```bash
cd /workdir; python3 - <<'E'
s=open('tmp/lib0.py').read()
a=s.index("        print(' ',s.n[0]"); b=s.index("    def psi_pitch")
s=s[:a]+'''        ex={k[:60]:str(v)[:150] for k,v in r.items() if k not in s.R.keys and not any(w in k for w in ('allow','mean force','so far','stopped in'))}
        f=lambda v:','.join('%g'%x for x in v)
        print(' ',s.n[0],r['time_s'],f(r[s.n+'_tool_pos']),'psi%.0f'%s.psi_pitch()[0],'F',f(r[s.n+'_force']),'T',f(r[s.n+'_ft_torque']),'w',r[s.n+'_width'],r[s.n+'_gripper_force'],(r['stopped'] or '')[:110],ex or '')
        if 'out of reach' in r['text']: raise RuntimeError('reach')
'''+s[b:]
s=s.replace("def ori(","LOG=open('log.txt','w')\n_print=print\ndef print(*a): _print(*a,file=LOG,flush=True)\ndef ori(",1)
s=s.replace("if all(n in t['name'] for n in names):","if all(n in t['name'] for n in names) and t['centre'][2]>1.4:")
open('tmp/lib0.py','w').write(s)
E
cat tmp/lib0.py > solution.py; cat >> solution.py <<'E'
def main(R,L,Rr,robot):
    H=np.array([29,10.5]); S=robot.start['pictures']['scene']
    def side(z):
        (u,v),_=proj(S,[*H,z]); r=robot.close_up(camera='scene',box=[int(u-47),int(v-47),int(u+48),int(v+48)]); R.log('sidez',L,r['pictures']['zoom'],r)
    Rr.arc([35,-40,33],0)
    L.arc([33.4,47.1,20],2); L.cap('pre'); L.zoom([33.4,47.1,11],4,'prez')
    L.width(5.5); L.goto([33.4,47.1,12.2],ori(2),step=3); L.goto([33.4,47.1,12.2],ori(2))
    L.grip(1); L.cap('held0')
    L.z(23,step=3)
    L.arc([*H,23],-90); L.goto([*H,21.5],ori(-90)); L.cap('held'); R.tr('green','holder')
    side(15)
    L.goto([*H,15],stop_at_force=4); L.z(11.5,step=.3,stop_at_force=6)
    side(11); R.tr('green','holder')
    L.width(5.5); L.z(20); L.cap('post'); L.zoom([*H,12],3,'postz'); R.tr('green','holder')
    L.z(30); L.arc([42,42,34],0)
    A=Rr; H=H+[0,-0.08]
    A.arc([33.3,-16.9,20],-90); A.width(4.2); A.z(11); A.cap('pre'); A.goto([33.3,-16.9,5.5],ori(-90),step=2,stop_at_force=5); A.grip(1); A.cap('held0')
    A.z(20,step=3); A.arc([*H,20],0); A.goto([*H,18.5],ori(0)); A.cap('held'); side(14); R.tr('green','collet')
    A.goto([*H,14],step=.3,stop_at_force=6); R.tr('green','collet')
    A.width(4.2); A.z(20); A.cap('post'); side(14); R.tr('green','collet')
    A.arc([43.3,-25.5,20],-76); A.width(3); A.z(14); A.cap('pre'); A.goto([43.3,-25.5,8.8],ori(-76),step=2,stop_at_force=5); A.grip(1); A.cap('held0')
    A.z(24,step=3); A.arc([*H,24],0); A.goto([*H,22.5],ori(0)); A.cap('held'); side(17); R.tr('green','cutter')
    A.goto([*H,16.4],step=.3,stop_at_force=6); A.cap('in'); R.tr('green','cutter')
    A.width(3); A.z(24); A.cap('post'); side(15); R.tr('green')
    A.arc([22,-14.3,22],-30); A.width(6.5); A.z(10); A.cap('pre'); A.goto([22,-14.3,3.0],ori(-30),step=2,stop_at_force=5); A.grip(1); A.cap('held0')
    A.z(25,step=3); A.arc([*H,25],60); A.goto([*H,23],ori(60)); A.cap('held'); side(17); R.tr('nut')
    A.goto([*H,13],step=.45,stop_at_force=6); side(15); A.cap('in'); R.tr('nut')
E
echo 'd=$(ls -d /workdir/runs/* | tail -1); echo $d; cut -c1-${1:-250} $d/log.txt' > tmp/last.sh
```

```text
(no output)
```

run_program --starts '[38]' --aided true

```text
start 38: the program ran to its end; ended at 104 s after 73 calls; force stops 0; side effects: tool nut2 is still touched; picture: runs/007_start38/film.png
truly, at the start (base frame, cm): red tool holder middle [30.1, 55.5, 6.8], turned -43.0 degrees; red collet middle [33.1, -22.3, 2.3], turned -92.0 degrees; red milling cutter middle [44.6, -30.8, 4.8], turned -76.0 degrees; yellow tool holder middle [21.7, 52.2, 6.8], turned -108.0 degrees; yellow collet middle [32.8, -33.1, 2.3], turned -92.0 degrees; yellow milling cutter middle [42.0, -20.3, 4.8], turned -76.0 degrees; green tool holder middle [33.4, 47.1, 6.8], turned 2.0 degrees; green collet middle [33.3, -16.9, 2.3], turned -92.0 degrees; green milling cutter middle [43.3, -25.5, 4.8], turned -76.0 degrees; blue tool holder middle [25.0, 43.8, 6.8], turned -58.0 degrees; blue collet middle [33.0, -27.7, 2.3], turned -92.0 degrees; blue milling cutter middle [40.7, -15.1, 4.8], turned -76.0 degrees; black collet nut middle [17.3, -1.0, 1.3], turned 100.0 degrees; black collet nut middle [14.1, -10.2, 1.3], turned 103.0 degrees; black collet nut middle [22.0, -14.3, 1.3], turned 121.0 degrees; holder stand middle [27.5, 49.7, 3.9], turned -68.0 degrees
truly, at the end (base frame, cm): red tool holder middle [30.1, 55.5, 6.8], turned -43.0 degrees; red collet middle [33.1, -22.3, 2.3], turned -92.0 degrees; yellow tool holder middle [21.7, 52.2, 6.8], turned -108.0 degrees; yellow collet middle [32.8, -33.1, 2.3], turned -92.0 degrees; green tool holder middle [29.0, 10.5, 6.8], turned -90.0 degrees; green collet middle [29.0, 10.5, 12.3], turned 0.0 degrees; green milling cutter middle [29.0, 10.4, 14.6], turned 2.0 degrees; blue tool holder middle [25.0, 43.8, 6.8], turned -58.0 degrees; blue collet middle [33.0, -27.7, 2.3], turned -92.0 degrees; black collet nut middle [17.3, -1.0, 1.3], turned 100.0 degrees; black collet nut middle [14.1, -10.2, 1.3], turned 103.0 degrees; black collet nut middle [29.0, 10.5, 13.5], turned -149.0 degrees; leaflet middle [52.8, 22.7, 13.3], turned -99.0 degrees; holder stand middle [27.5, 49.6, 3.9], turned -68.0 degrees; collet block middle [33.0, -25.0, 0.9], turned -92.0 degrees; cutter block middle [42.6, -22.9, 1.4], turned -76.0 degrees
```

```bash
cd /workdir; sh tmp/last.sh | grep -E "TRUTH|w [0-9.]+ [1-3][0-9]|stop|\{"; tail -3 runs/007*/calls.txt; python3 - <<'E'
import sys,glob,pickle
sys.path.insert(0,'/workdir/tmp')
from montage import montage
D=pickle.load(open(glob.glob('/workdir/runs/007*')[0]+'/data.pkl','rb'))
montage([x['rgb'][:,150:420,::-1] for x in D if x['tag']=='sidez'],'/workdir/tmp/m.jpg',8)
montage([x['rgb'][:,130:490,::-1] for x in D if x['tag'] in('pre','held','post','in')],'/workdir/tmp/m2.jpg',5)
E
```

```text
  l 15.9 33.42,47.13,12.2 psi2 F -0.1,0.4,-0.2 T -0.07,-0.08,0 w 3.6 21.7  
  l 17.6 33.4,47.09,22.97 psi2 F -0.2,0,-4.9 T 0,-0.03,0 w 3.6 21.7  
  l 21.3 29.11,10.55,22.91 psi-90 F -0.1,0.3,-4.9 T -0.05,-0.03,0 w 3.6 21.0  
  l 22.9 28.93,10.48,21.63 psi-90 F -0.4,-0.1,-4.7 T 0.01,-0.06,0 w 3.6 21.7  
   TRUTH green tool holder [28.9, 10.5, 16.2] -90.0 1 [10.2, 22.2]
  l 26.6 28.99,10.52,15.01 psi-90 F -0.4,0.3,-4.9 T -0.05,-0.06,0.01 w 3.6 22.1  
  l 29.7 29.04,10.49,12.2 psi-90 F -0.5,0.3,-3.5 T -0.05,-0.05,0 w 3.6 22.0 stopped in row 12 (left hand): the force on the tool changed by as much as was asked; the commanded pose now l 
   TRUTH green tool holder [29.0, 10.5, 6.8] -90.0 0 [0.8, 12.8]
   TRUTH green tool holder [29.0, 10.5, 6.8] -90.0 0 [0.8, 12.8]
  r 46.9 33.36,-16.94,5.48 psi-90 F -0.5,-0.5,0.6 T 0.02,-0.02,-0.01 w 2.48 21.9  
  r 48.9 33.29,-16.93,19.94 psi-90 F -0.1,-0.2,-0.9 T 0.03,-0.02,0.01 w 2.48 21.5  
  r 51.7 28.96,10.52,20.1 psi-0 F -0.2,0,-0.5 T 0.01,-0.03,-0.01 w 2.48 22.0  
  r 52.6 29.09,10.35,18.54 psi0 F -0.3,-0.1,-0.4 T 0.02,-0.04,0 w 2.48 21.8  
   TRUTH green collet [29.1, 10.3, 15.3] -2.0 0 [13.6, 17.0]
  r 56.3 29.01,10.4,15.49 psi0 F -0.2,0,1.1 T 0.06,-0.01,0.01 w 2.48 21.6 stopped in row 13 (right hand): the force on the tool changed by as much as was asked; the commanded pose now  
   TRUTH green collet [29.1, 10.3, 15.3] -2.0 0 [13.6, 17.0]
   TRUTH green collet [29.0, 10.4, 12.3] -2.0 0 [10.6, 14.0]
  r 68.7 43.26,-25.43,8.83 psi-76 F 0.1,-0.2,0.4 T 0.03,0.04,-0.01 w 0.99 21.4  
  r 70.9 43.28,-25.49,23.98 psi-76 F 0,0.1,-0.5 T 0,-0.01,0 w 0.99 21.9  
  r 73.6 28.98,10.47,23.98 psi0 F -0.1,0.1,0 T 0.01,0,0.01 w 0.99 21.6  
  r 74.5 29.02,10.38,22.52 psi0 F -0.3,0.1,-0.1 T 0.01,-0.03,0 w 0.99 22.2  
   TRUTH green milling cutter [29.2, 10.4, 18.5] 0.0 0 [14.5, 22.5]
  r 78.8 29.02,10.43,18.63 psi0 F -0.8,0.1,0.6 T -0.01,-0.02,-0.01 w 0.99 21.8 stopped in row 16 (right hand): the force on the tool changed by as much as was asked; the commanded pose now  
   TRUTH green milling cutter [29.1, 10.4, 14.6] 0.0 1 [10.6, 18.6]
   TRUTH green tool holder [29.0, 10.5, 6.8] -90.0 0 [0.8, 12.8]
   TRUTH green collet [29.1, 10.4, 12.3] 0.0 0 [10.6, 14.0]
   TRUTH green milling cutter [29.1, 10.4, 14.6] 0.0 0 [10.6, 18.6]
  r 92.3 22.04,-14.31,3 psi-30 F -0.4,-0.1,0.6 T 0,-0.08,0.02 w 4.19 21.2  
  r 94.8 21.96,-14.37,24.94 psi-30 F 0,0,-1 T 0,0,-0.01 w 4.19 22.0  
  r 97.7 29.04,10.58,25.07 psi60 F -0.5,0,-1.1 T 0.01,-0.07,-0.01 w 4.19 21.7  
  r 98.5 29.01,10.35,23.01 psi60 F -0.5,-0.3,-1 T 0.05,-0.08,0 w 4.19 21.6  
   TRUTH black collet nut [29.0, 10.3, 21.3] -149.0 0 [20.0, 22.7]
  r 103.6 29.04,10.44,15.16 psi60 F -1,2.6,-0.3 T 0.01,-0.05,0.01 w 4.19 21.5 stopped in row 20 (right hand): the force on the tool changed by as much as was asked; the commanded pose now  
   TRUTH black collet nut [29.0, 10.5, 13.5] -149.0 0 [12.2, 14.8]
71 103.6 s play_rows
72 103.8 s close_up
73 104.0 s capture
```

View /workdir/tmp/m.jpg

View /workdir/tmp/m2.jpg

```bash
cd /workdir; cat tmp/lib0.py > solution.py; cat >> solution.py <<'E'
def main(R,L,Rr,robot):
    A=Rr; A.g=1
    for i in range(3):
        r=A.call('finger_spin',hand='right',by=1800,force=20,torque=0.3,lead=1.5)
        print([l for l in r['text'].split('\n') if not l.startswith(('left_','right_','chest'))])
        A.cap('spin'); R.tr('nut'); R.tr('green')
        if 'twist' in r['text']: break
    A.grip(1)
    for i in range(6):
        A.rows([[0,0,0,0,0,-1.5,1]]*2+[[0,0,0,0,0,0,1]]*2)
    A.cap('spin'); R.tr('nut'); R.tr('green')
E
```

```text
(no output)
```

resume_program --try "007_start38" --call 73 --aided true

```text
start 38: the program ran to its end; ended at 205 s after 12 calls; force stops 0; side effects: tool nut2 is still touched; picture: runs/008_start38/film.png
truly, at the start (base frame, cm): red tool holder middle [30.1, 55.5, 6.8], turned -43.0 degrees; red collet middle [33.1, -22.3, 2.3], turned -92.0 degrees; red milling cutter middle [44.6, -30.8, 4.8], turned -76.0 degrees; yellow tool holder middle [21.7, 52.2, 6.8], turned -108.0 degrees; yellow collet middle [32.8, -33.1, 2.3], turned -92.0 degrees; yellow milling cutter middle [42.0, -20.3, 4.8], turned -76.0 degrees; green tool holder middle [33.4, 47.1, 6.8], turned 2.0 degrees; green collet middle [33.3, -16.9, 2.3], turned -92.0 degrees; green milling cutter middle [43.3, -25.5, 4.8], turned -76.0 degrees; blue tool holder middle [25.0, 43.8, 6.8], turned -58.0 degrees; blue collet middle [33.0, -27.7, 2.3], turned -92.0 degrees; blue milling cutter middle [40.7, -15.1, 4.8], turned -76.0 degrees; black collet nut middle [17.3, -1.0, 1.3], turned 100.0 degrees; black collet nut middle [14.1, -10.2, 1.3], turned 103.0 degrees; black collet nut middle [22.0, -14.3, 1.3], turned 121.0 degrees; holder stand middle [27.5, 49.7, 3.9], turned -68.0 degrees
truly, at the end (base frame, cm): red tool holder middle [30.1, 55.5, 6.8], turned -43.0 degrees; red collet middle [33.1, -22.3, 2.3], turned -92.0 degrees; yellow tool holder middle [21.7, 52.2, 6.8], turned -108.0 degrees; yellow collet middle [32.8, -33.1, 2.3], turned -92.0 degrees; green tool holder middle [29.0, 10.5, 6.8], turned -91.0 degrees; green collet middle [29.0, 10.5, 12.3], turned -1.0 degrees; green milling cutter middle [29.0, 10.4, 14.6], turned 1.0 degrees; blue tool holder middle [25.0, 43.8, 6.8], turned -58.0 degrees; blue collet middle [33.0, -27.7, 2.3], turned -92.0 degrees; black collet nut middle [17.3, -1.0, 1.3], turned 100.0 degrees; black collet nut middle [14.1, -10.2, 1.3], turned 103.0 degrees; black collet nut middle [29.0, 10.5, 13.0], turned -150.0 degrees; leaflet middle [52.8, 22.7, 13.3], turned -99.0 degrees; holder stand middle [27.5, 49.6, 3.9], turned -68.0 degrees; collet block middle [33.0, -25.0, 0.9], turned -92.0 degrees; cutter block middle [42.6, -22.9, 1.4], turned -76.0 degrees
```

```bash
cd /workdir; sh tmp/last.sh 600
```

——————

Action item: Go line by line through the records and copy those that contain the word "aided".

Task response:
run_program --starts '[38]' --aided true
resume_program --try "007_start38" --call 73 --aided true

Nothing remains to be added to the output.